Não posso deixar de achar preocupante a aparente segurança e convicção com que comentadores justamente prestigiados (veja-se o Abrupto ou o Causa Nossa) interpretam o "sentimento do povo".
Vem isto a propósito de que as pessoas supostamente não votam tanto nos partidos, mas mais nos respectivos líderes. E que por isso, mudando o líder, há um conjunto fundamental de pressupostos que mudam. Por exemplo, escreveu Pacheco Pereira:
"E por isso me sinto traído, como aliás muita gente que talvez não o diga com esta clareza. Porque há várias coisas de que eu tenho a certeza. Eu não votei nas últimas legislativas no Governo que aí vem. Eu não votei nas últimas legislativas numa coligação PSD-PP, muito menos num governo PPD-PP. Eu não apoiei Durão Barroso para me sair Santana Lopes. O voto, mesmo para os intelectuais e "comentaristas", como se diz agora com desprezo, não tem nenhuma sofisticação especial. O voto, aliás, tem essa virtude de ser simples e inequívoco, uma escolha. E eu, como muita gente no PSD e no país, nunca fiz a que agora me querem impor. Este é o "golpe de Estado" de que fala Manuela Ferreira Leite. Tem a ver com a substância, não com os estatutos."
É perfeitamente aceitável esta posição. Cada um sabe por que votou. Contudo, já ninguém tem autoridade para saber por que razão "o povo" fez a escolha que fez. Se votou a pensar no partido como um todo ou se foi uma escolha mais individualizada na pessoa do líder. Ou então se o voto nas europeias foi um voto de castigo quanto à política interna. Podemos ter convicções fortes quanto a isso, mas não basta. Não temos certezas absolutas. Não podemos invocar uma interpretação destas para, por exemplo, exigir eleições antecipadas.
Temos de nos habituar a cumprir as regras de convivência em sociedade. Uma dessas regras diz que nas eleições legislativas as pessoas votam em partidos para eleger deputados e que com base no suporte parlamentar e na intervenção do Presidente da República deve ser formado um Governo. Tudo o resto são interpretações subjectivas (mesmo que eventualmente correctas) que não podem substituir a escolha real (certa ou errada) que resultou das eleições.
Sendo assim, independentemente de simpatias políticas ou pessoais, não estou a ver razões para não se aceitar à partida um Governo proposto por uma maioria parlamentar nas circunstâncias actuais.
PS: Esqueci-me de dizer que _eu_ votei num partido e não no respectivo líder (embora naturalmente não me seja indiferente a pessoa em causa).
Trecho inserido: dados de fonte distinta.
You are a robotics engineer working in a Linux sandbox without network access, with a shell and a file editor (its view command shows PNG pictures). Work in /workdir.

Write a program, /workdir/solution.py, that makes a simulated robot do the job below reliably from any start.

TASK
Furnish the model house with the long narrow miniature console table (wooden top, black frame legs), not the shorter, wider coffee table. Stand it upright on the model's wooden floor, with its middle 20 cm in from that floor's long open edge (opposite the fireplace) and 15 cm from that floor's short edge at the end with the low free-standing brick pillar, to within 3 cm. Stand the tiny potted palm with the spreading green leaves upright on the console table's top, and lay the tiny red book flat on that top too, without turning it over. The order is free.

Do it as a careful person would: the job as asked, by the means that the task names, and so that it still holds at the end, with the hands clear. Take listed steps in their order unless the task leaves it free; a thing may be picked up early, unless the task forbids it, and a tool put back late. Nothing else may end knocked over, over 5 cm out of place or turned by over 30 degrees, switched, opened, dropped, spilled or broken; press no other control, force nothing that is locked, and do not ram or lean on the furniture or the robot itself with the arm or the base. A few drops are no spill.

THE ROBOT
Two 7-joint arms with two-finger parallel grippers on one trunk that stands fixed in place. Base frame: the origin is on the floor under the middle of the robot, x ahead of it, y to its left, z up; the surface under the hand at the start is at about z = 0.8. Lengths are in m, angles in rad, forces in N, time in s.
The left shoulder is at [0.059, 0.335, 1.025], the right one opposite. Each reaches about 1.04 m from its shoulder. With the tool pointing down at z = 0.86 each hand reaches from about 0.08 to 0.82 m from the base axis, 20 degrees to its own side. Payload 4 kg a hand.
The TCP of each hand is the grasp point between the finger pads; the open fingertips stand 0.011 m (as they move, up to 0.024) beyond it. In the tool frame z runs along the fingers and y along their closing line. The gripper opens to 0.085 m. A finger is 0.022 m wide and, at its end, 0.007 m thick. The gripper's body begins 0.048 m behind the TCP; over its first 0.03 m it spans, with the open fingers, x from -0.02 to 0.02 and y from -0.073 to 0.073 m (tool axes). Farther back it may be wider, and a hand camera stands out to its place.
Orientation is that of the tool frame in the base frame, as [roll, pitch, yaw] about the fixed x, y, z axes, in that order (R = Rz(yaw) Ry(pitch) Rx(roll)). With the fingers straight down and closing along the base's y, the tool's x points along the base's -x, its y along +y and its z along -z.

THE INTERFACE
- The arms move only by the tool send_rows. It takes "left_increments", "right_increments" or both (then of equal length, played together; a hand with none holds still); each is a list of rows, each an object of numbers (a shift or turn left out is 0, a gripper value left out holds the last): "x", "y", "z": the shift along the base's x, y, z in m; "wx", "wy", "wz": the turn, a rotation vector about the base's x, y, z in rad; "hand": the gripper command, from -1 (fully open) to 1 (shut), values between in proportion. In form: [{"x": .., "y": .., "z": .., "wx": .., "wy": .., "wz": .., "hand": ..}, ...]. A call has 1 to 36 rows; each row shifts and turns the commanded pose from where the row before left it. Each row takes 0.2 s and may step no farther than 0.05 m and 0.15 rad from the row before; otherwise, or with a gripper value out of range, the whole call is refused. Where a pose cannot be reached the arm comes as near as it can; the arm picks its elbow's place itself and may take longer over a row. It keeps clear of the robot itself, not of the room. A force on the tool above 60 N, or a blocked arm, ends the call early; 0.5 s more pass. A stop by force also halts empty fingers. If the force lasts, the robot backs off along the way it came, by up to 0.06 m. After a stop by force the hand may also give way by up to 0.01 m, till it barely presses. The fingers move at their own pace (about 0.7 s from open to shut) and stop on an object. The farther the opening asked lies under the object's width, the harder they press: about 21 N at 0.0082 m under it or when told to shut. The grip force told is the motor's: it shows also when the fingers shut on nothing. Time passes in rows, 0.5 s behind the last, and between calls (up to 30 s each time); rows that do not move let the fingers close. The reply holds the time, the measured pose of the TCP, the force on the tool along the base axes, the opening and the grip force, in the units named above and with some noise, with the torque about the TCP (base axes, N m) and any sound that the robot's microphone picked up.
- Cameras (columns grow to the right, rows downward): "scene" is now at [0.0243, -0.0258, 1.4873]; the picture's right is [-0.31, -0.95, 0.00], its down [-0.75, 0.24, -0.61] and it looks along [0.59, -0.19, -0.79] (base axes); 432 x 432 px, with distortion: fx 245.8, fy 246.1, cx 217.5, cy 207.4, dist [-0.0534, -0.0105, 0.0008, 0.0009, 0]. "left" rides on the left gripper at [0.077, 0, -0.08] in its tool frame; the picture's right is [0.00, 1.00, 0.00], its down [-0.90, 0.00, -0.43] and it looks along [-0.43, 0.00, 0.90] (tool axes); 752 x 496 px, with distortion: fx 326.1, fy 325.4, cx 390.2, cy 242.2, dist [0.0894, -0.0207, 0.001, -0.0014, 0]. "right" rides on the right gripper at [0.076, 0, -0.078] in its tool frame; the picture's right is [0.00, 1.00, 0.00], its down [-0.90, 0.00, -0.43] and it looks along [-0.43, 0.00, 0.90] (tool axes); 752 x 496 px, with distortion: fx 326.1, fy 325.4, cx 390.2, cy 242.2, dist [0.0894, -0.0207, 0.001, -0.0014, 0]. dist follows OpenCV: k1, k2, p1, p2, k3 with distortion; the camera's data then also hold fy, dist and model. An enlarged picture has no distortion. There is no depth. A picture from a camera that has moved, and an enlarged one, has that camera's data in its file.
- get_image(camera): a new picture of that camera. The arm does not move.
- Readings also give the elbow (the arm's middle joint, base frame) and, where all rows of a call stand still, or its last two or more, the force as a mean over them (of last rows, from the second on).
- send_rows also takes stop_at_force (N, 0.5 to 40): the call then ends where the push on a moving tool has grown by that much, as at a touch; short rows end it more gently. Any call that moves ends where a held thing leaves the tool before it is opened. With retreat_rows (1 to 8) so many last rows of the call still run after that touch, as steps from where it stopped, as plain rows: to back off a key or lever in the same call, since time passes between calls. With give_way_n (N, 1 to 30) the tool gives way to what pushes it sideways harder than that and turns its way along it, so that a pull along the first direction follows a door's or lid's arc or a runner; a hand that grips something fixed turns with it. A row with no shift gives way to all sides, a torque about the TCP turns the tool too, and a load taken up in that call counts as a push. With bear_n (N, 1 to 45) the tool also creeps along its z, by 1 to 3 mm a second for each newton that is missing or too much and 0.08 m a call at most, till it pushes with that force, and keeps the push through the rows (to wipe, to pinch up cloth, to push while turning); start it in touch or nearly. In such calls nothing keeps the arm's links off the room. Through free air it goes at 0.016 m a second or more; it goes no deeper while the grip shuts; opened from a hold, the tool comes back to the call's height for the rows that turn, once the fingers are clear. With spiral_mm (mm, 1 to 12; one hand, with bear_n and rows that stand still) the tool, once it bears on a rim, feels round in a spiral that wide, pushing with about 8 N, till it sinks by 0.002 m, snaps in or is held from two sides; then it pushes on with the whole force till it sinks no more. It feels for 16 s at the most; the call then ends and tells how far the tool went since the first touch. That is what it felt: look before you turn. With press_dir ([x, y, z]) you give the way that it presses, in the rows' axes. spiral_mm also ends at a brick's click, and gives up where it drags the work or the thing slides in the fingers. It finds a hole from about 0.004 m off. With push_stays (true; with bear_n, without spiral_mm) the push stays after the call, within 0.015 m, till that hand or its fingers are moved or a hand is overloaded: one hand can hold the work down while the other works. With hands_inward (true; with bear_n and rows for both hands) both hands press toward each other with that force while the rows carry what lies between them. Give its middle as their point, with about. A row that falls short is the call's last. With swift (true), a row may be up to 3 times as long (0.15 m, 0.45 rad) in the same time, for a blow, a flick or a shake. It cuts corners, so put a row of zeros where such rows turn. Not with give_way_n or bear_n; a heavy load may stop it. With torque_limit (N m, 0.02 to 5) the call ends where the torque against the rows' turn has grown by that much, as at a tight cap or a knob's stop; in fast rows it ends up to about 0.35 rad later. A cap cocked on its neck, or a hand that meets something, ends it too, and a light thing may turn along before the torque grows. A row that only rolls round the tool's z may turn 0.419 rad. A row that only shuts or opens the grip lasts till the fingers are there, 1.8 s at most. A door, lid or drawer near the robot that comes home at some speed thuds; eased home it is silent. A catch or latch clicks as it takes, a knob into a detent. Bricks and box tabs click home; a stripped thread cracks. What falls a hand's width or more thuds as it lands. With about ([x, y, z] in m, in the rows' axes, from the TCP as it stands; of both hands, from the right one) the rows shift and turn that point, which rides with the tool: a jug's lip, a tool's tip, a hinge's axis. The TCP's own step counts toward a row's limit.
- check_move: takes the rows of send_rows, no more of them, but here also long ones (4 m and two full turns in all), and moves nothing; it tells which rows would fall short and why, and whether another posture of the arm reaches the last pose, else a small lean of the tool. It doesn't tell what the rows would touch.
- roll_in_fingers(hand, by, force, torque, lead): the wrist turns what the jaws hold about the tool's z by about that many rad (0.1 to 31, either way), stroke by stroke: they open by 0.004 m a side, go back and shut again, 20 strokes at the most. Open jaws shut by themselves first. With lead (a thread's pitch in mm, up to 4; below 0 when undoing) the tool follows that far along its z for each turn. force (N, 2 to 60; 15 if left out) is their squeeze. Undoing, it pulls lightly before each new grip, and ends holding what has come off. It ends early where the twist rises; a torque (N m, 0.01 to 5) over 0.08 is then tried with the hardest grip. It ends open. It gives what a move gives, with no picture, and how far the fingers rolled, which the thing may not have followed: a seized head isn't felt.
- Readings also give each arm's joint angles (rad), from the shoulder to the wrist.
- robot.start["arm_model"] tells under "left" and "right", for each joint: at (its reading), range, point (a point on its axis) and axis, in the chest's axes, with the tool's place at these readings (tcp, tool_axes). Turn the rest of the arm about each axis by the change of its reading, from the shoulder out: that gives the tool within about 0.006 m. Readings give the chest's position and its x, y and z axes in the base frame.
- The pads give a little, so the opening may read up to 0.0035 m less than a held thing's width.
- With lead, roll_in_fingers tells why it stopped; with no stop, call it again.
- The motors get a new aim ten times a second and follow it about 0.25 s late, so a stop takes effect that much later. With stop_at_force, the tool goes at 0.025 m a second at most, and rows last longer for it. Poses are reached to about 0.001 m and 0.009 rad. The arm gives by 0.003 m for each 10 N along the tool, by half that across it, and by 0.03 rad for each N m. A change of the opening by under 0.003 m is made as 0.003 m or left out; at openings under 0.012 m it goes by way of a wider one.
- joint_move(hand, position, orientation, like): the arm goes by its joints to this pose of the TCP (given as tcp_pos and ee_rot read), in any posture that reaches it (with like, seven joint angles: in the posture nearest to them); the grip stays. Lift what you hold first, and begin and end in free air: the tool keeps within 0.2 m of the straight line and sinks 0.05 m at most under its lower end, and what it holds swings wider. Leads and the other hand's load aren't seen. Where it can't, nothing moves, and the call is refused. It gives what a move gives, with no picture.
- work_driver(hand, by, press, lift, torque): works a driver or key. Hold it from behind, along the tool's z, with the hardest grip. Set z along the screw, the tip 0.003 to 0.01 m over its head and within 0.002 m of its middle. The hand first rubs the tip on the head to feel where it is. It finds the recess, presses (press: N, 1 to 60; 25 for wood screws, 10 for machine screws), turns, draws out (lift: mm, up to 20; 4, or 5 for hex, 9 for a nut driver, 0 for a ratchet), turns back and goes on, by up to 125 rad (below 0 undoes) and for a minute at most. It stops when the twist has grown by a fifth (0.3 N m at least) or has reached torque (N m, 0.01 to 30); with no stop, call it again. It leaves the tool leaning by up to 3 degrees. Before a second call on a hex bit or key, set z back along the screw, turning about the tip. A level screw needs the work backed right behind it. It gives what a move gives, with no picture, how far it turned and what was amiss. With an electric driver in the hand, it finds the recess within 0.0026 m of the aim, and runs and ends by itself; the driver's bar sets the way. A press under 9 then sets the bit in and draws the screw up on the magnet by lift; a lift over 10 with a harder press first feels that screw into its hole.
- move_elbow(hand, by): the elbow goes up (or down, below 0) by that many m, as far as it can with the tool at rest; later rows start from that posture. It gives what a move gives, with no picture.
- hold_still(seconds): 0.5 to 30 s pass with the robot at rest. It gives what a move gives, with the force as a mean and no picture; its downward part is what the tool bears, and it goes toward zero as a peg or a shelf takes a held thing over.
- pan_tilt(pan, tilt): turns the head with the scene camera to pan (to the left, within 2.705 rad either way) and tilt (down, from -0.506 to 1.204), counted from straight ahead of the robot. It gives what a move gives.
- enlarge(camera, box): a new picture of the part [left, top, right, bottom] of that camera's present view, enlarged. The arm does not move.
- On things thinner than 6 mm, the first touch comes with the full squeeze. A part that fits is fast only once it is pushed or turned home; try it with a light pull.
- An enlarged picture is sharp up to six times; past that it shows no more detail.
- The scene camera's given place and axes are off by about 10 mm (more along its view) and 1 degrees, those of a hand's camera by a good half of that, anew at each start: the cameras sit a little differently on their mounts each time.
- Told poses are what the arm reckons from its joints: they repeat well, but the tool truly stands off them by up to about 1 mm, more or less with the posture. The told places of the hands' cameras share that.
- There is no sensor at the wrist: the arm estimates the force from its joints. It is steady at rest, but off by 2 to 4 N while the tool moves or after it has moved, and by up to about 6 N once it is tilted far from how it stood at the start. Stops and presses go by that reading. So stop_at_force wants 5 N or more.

E quando votei nas europeias foi por causa do Parlamento Europeu e não da Assembleia da República. Eu próprio sou por isso um exemplo de que por vezes as pessoas realmente votam naquilo que é suposto votarem e não usam esse direito para passar outra mensagem qualquer. ;-)
Reconheço, como é de Lei, que o Presidente da República tem a capacidade de tomar medidas "radicais" numa situação de gravidade verdadeiramente excepcional que as justifique. Eu não vejo tal gravidade precisamente porque não me atrevo a assumir como correcta a _minha_ interpretação daquilo que os eleitores realmente poderiam querer exprimir com a opção que tomaram. Privilegio neste caso a "letra" e não o suposto "espírito". Por que é que se admite que os portugueses querem "avaliar o desempenho destes dois anos de governação, da equipa que irá cessar funções"? Como é que se sabe que não preferem que termine normalmente a legislatura, uma vez que foi para uma legislatura de 4 anos que votaram?